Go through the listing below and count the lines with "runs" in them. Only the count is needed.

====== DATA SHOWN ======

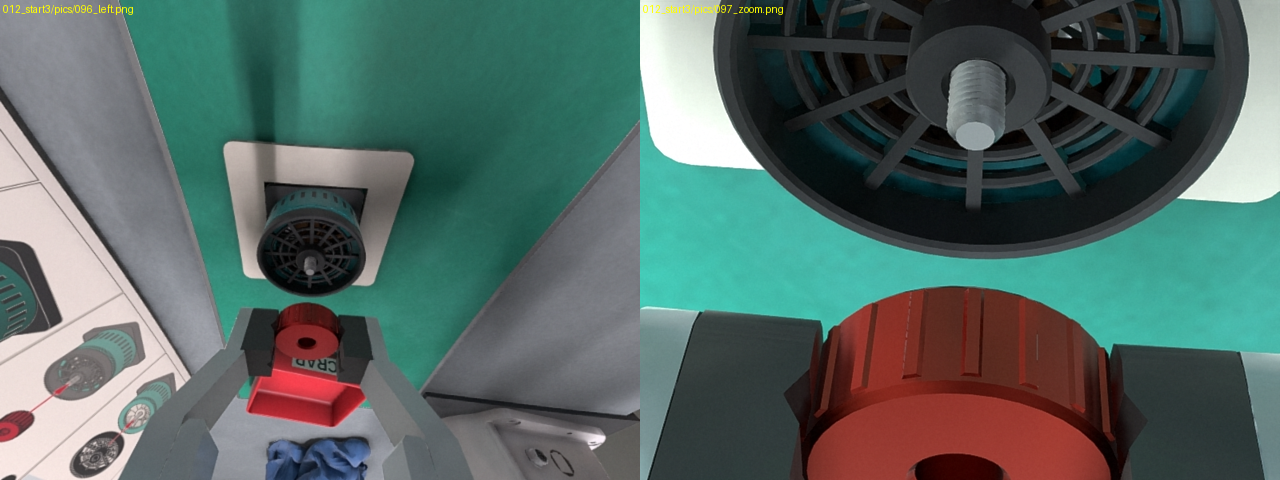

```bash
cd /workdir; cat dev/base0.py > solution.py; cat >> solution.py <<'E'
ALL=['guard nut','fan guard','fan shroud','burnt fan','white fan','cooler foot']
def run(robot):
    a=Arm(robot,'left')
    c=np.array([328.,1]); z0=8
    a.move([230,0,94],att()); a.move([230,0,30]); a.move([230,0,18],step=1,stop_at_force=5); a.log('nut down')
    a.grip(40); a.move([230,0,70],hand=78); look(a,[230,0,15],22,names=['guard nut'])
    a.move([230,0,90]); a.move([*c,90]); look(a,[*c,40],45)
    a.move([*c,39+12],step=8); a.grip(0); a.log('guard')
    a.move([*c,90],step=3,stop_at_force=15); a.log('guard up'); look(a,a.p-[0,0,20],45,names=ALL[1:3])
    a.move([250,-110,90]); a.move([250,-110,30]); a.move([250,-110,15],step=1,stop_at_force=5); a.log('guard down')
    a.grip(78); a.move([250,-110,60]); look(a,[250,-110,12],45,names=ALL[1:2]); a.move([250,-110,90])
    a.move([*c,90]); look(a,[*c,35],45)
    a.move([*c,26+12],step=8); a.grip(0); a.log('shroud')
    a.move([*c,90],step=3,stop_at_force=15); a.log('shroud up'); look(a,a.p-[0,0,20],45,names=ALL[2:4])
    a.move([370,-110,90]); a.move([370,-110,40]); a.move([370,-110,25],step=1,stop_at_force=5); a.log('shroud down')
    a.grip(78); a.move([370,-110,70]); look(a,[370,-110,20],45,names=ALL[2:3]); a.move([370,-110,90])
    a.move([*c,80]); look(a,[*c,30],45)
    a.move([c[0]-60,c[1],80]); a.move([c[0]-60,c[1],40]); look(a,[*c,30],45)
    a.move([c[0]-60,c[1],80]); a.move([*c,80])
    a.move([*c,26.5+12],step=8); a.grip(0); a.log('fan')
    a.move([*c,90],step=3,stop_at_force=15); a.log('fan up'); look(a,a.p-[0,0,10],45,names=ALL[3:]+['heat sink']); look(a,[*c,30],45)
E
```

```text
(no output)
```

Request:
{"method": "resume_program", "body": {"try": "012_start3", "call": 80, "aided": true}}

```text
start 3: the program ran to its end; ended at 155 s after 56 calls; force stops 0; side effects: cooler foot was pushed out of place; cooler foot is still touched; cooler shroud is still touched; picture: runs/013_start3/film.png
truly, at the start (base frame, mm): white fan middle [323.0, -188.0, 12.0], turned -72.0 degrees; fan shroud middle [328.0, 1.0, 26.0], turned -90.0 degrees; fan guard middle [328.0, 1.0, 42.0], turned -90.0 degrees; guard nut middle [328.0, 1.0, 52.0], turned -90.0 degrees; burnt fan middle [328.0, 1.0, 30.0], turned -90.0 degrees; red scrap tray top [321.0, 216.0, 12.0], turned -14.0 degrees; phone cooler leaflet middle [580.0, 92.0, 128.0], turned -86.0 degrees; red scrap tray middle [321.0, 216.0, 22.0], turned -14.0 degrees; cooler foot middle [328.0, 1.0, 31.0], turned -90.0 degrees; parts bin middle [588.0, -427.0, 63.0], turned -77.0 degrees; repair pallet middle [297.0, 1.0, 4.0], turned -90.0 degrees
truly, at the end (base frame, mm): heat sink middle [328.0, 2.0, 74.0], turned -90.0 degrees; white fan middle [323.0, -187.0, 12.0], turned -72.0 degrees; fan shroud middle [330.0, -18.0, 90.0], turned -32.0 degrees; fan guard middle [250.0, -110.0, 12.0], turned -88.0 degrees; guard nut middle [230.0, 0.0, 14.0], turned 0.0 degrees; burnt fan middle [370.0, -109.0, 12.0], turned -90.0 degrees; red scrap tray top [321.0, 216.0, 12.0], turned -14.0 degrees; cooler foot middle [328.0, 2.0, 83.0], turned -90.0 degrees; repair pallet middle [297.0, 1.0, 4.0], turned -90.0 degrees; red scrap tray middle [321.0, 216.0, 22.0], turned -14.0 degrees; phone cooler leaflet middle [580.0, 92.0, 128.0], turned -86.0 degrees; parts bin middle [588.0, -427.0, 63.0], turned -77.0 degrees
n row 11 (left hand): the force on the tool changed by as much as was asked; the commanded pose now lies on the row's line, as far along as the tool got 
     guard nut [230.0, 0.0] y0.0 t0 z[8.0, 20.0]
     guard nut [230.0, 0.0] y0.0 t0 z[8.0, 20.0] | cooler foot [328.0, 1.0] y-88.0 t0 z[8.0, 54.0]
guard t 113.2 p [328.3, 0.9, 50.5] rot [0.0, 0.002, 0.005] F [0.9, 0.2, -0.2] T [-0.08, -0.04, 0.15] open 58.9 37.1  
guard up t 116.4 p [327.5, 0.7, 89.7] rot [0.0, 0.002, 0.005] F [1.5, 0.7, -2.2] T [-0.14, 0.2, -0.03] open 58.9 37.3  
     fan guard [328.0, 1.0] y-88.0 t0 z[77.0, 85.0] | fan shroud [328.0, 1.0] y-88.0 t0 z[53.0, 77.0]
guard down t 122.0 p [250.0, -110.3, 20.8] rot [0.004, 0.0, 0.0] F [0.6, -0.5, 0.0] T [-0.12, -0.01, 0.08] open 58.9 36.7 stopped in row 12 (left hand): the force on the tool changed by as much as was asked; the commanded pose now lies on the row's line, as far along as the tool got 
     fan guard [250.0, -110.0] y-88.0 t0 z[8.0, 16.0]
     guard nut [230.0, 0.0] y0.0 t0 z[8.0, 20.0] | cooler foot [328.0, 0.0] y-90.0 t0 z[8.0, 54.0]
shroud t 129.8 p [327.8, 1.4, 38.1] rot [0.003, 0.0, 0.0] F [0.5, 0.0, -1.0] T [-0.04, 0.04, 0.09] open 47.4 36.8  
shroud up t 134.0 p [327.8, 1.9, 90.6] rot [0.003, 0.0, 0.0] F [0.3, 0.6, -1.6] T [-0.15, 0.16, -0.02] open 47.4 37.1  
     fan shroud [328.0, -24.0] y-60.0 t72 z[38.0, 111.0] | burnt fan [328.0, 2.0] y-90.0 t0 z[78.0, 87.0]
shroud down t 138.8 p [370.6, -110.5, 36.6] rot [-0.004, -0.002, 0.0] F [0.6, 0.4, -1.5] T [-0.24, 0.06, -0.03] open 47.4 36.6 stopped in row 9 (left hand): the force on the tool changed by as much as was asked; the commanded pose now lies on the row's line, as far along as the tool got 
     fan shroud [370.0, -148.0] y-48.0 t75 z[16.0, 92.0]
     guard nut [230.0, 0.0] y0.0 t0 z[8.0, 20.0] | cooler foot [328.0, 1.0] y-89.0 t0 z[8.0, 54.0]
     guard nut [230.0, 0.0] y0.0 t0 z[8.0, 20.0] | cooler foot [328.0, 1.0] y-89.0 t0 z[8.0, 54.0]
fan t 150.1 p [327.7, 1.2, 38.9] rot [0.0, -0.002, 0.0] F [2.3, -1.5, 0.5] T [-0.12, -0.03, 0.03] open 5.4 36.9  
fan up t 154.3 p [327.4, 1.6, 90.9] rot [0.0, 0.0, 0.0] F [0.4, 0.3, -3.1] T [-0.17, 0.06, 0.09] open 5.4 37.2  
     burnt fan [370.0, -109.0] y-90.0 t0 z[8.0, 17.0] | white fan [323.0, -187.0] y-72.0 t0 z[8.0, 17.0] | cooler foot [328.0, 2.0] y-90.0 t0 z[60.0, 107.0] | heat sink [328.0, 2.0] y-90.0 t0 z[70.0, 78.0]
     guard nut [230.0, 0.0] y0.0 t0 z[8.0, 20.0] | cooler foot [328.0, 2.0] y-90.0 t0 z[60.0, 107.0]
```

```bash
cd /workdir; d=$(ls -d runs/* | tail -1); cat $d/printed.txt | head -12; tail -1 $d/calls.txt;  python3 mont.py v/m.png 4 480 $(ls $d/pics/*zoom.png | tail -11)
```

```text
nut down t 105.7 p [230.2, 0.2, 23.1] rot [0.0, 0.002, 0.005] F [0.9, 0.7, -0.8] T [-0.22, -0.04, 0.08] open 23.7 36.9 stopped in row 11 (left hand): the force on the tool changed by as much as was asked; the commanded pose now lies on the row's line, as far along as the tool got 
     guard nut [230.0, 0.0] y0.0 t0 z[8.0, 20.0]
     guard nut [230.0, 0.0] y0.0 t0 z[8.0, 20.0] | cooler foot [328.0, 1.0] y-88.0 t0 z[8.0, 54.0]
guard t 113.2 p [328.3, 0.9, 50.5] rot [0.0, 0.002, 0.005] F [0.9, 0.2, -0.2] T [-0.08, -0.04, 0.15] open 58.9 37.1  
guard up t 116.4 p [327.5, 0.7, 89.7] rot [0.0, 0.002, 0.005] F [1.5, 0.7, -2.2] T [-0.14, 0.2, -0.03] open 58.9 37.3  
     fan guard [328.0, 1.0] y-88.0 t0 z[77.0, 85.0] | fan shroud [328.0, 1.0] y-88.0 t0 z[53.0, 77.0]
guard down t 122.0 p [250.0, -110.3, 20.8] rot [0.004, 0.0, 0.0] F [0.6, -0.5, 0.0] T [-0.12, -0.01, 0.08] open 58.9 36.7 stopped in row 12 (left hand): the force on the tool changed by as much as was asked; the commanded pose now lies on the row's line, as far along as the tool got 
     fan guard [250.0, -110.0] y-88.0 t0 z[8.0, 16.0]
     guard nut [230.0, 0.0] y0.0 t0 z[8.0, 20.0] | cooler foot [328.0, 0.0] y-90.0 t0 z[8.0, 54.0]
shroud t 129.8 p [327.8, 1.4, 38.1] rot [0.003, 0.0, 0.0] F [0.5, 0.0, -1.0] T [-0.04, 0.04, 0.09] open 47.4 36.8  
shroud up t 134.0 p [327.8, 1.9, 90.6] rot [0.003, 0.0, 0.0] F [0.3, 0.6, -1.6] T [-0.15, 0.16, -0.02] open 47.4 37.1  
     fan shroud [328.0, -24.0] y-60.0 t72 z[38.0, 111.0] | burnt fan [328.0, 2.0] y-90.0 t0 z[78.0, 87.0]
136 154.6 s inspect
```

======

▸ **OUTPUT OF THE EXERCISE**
2